Au-delà de cette série de recommandations, la Commission Exécutive a aussi profité de sa réunion du jour pour saluer les appels à la paix lancés et véhiculés – notamment sur les réseaux sociaux – par les athlètes et les dirigeants sportifs à travers le monde. L’instance olympique a par ailleurs réaffirmé son soutien à l’égard de la communauté olympique ukrainienne avec la mise en place d’un fond ds de solidarité et ce, à désormais quatre jours de la Cérémonie d’ouverture des Jeux Paralympiques de Pékin 2022.

Enfin – et il s’agit sans doute là de la prise de position la plus ferme actée par le CIO, en son nom, depuis le début de l’offensive russe en Ukraine – la Commission Exécutive a fait savoir qu’elle retirait l’Ordre olympique à trois personnalités qui occupent instamment une fonction importante au sein du gouvernement de la Fédération de Russie ou un poste de haut rang.

Dmitry Chernyshenko, Président du Comité d’Organisation des Jeux d’hiver de Sotchi 2014, montrant au Président de la Fédération de Russie, Vladimir Poutine, un exemplaire de la torche olympique, sous le regard du Président du CIO de l’époque, Jacques Rogge, le 30 mai 2013 (Crédits – IOC / Richard Juilliart)

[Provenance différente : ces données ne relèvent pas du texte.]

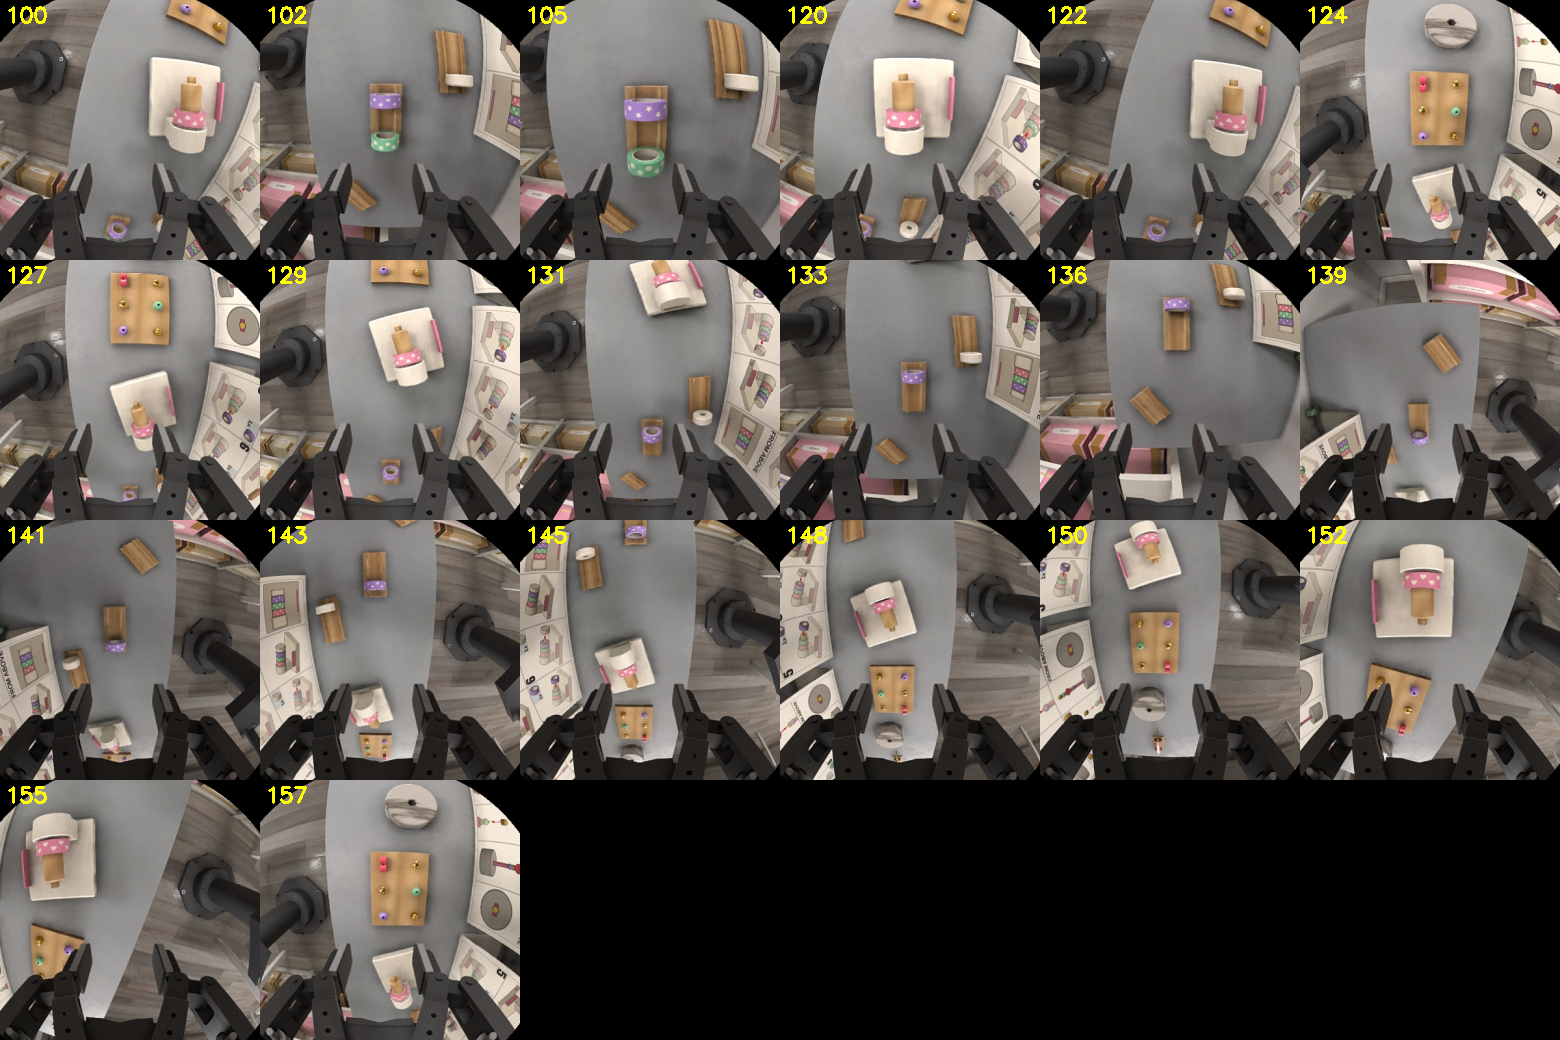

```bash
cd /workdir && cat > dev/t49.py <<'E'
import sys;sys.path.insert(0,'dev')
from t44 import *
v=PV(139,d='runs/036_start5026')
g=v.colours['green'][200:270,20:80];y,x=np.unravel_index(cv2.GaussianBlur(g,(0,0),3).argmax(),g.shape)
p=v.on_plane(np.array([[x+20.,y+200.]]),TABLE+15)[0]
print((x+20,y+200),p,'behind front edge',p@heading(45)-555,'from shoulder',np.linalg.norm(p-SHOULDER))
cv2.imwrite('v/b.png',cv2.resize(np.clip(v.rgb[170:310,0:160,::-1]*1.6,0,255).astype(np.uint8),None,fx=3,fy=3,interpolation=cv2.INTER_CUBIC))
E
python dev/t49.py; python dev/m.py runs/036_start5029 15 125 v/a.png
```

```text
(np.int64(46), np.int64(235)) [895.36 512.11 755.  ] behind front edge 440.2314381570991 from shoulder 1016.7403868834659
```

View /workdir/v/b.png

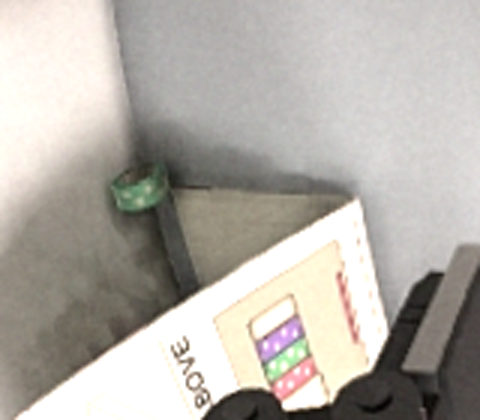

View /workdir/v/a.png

Décoré dès 2001, le Président Vladimir Poutine est la première et principale personnalité ciblée. Le Premier Ministre adjoint, et Président du Comité d’Organisation des Jeux d’hiver de Sotchi 2014, Dmitry Chernyshenko, est lui-aussi visé par cette mesure, tout comme le Chef d’État-major adjoint du Bureau exécutif présidentiel, Dmitry Kozak.

Malgré ces nouvelles annonces, il demeure que le CIO n’a pas engagé de mesures concernant la participation ou non de la Russie et de la Biélorussie pour les Jeux de l’Olympiade de Paris 2024. Or, et faut-il une fois de plus le rappeler, en d’autres temps, l’institution olympique avait pris la décision d’exclure purement et simplement l’Allemagne des Jeux de 1920, 1924 et 1948, à la suite des actions du pays lors des deux conflits mondiaux. Il en fut de même pour le Japon concernant les Jeux de 1948.

A l’instar de la FIFA, avec le prochain Mondial de football, le CIO pourrait néanmoins se retrouver dans une situation difficilement tenable dans les jours ou semaines à venir. Après le temps de la prudence et des recommandations, le temps des sanctions fermes pourrait dès lors survenir.